What are these two: ##L_{i}## & ##L_{f}##?

[Benjamin_harsh]

Homework Statement

A 1 kg mass of clay, moving with a velocity of 10 m/s, strickes a stationary wheel and sticks to it. The solid wheel has a mass of 20 kg and a radius of 1m. Assuming that the wheel is set into pure rolling motion, the angular velocity of the wheel immediately after the impact is approximately.

Relevant Equations

$L_{i} = mvr = 1*10*1 = 10$,
$L_{f} = mv_{cm}r + Iω$

A 1 kg mass of clay, moving with a velocity of 10 m/s, strickes a stationary wheel and sticks to it. The solid wheel has a mass of 20 kg and a radius of 1m. Assuming that the wheel is set into pure rolling motion, the angular velocity of the wheel immediately after the impact is approximately.

Sol:

$L_{i} = mvr = 1*10*1 = 10$
$L_{f} = mv_{cm}r + Iω$
$= 20*rω*r + (mr^2 ω)/2 = 20ω + 10ω$
$L_{f} =30 ω$
$L_{i} = Lf$
$10 = 30 ω$
$ω = \large\frac {1}{3} \;\normalsize rad/sec$

What are these two: $L_{i}$ & $L_{f}$?

 

[Orodruin]

Initial and final angular momentum?

 

[Baddum12]

Generally, subscripts "i" and "f" refer to "initial" and "final" values of a particular quantity. In addition, the capital "L" usually refers to angular momentum.
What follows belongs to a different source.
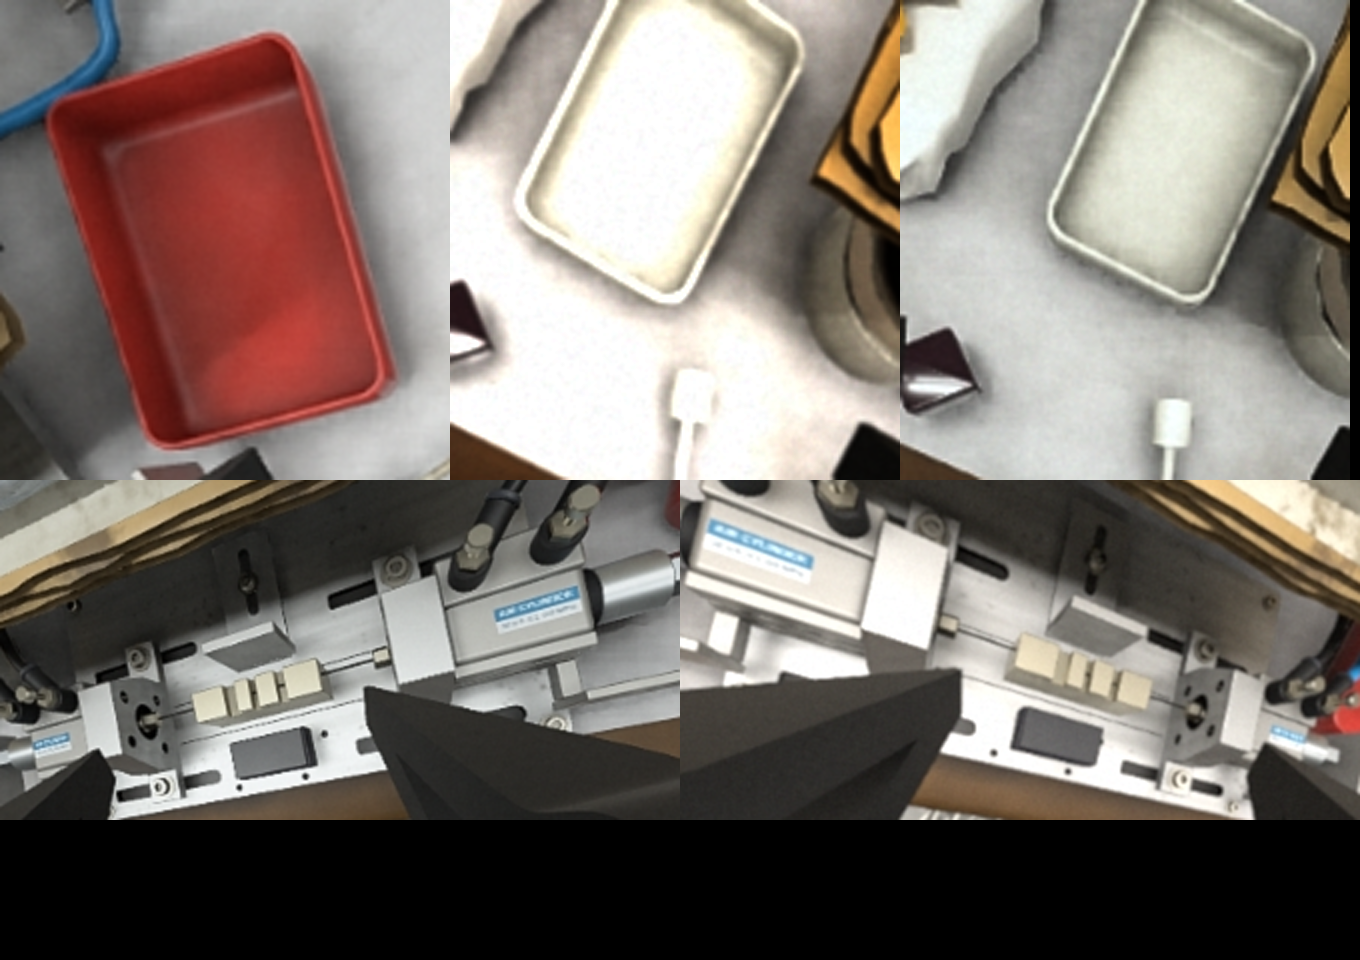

Combine these pieces of information and you should have a good idea on what these variables refer to. In fact, you can use the given equations for L to confirm that it is indeed angular momentum.

 

[Benjamin_harsh]

final angular momentum?

Why we have to add $Iω$ to final angular momentum; $L_{f}$?

What does $v_{cm}$ mean?

 

[Orodruin]

Why we have to add $Iω$ to final angular momentum; $L_{f}$?

The angular momenta are with respect to the contact point of the wheel with the ground (if it would not be, angular momentum would not be conserved because there are forces acting there such as friction). Knowing that, it is just an application of the parallel axis theorem.

What does $v_{cm}$ mean?

It is kind of standard notation for the center of mass velocity.

Edit: Note that the solution is wrong. It is not taking into account that the mass of the clay after impact. As the mass is 1/20 of the wheel's mass, the error introduced by this should be expected to be in the range 2-15% or so.

 

[Benjamin_harsh]

Assuming that the wheel is set into pure rolling motion does it mean clay used to roll the wheel here or wheel is already in rolling motion before clay strikes it?

 

[Orodruin]

The problem formulation states that the wheel is stationary before being hit by the clay.

 

[Benjamin_harsh]

In this two steps: $L_{f} = mv_{cm}r + Iω$

$= 20*rω*r + \large \frac{mr^2 ω}{2}\normalsize = 20ω + 10ω$

How $I = \large\frac{mr^{2}}{2}$ ?

 

[Orodruin]

That is one of the standard results for moments of inertia. In this case the moment of inertia of a solid disk relative to its center. If you do not know how to compute or look up moments of inertia, you should probably study this in a textbook.

 

[Benjamin_harsh]

Is center of mass velocity; $V_{cm}$ of any circle is $rω$ ?

 

[Orodruin]

For a rolling circle, yes.

To be perfectly honest, it seems to me that you do not control the basics needed to attempt this problem and understand it. In all well-meaning, I would suggest that you go back to the basics regarding rolling motion, kinematics, and conservation of angular and linear momentum before going further here.

 

[Benjamin_harsh]

Why we have to consider center of mass velocity of a rolling circle to calculate its angular momentum?

 

[Orodruin]

See previous answer. I suggest that you go back to remind yourself about the basics of angular momentum before attempting to understand this problem further.

 

[Benjamin_harsh]

Just to be clear, it's rotating in the Z-axis (into the page), but moving (due to rolling) in the x-axis. I am confused..

 

[haruspex]

Why we have to consider center of mass velocity of a rolling circle to calculate its angular momentum?

It is very important to understand that torque, moment of inertia and angular momentum are each relative to an axis. For the angular momentum about the mass centre the linear velocity doesn’t matter, but here the solver has chosen an axis at ground level.
If a particle mass m at position $\vec r$ relative to the axis is moving with velocity $\vec v$ then its angular momentum about the axis is $m\vec r\times\vec v$. In the question above, the clay starts with angular momentum mvr about an axis on the ground.
There is a good reason for choosing the axis at ground level. When the clay hits the wheel we are told that the wheel immediately commences rolling motion. That implies there is a strong frictional force at the ground to prevent slipping. (A toothed wheel on a toothed rack would be a good model.) By choosing the axis at ground level, this force exerts no torque, so angular momentum about it is conserved.